People Who've Been Lost In The Wild Are Sharing What Happened And How They Survived, And Wow


 


10.

“Lemme tell you the story of how I got lost on a mountain and nearly died. Years ago, in the early 2000s, I was at a summer camp as a counselor in upstate New York: Camp Olmsted. It was a sleepaway camp, and we took care of kids there from like 8 a.m. to 10 p.m. The activities of the day were split into roughly 50-minute blocks, all except for one. This activity was about two hours put together, and it happened about once or twice a week. It was the Storm King Mountain climb. Now it wasn’t a grab-a-rock-and-climb style mountain, it was walk-a-path-for-a-lil’-while, yay-you’re-climbing-a-mountain-style mountain. Anyway, two hours was never enough time to get to the top, and we always had to turn back at the hour and change mark. This particular day, I had some free time after the climb, so I told my partner to take the kids back down. I was gonna continue the rest of the climb by myself, be back in an hour.”

“This had always been the plan, so I had the groundskeeper’s assistant come with me so I could have a climbing buddyAnyway, 45 minutes later, we made the top. We kinda lost track of the path along the way but we made it, that was all that mattered. I actually saw a bald eagle flying around and saw some town that was craaazy far away. It freaked me out how high we were, but the view made it all worth it.

Now, it was time to get down. We didn’t remember which way we came so we just went in the general direction we felt we came until we saw the path again. Needless to say, we never saw the path. Of course, our 19-year-old minds figured if we keep going down, we’ll eventually get off the mountain.. Well, it turns out sh*t gets real once you get off the path. Thorns everywhere, animals wandering around, at some point, gnats just started swarming around our heads and refused to leave, and turns out our plan had some kinks. After a while, the hills became very steep, and we resorted to sliding on our butts as a method of travel. I started doing some Last Action Hero slides, and at the last minute, I grabbed a mini-tree before I went over the horizon. We went towards it because we thought it was yet another steep hill. And we were right, a 90-degree angle steep. I nearly fell off what looked like at least a 5-story drop. 

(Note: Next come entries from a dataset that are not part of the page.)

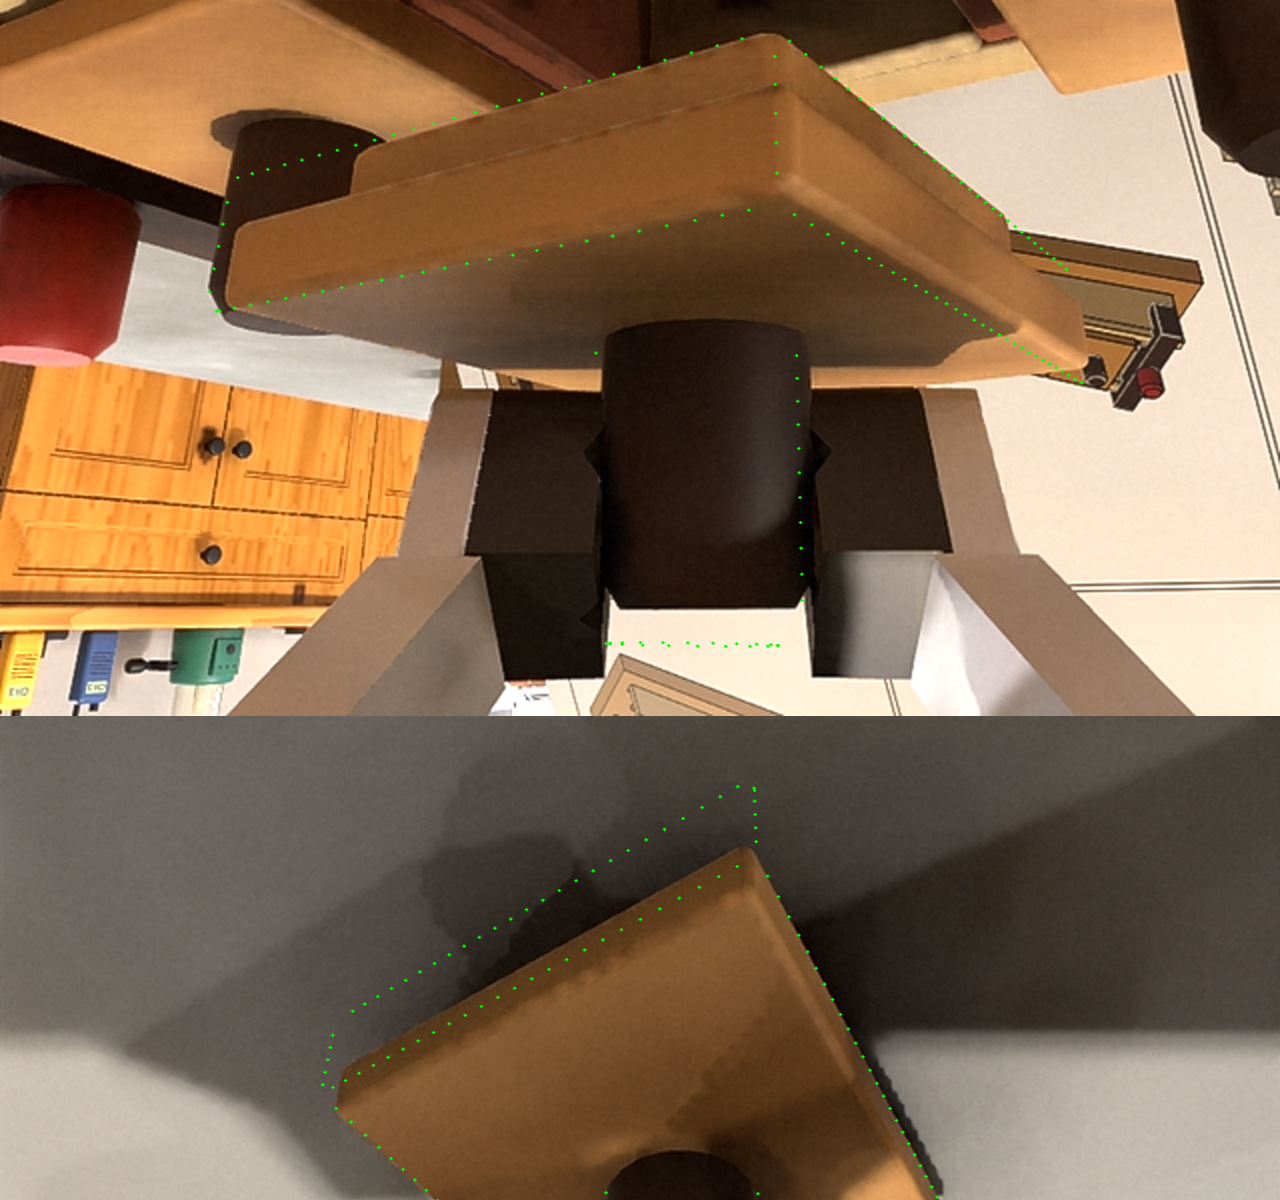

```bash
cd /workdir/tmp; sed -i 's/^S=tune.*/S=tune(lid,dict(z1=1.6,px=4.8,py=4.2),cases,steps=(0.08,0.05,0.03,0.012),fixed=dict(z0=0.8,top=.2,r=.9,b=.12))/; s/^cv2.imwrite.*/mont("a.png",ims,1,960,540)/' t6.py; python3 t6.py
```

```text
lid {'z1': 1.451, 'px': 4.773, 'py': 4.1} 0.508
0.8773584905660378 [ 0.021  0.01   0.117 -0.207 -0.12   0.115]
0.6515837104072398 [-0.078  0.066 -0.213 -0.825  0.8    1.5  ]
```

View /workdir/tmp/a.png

My buddy is freaking out, but for some reason I can’t explain, I wasn’t even scared. I was more worried that we’re late as hell, we’re going to get in trouble, and I’m going to get fired. I didn’t wanna get fired because I loved this job, I was basically getting paid to play with kids, and I liked all my co-workers. At this point, we were about 20–30 minutes late, and I was banking on the head counselor not noticing. I planned on just casually walking back to my group and acting like nothing was wrong. 

After much butt sliding, dead ends, and improvising, we finally saw a road. We celebrated, got on it, and began randomly walking in a direction. Eventually, some stereotypical biker-looking dude rode by. I asked him where Camp Olmsted was, and he said it was about 2 miles in the direction we were going. We thanked him, continued on our way, and had the bright idea to put dirt in our hair because maybe that’d give us more sympathy points and we wouldn’t be fired. At this point our clothes are beyond filthy, we have gnats swarming our hair, and now we have dirt in there as well.

After some light jogging, we eventually make it back. Groundskeeper Jr. goes back to his post, and I creep back to my cabin and tell my partner the adventure. I asked him if the head counselor asked about me, and he said nah, and I got away with it scot-free. Totally worth it.”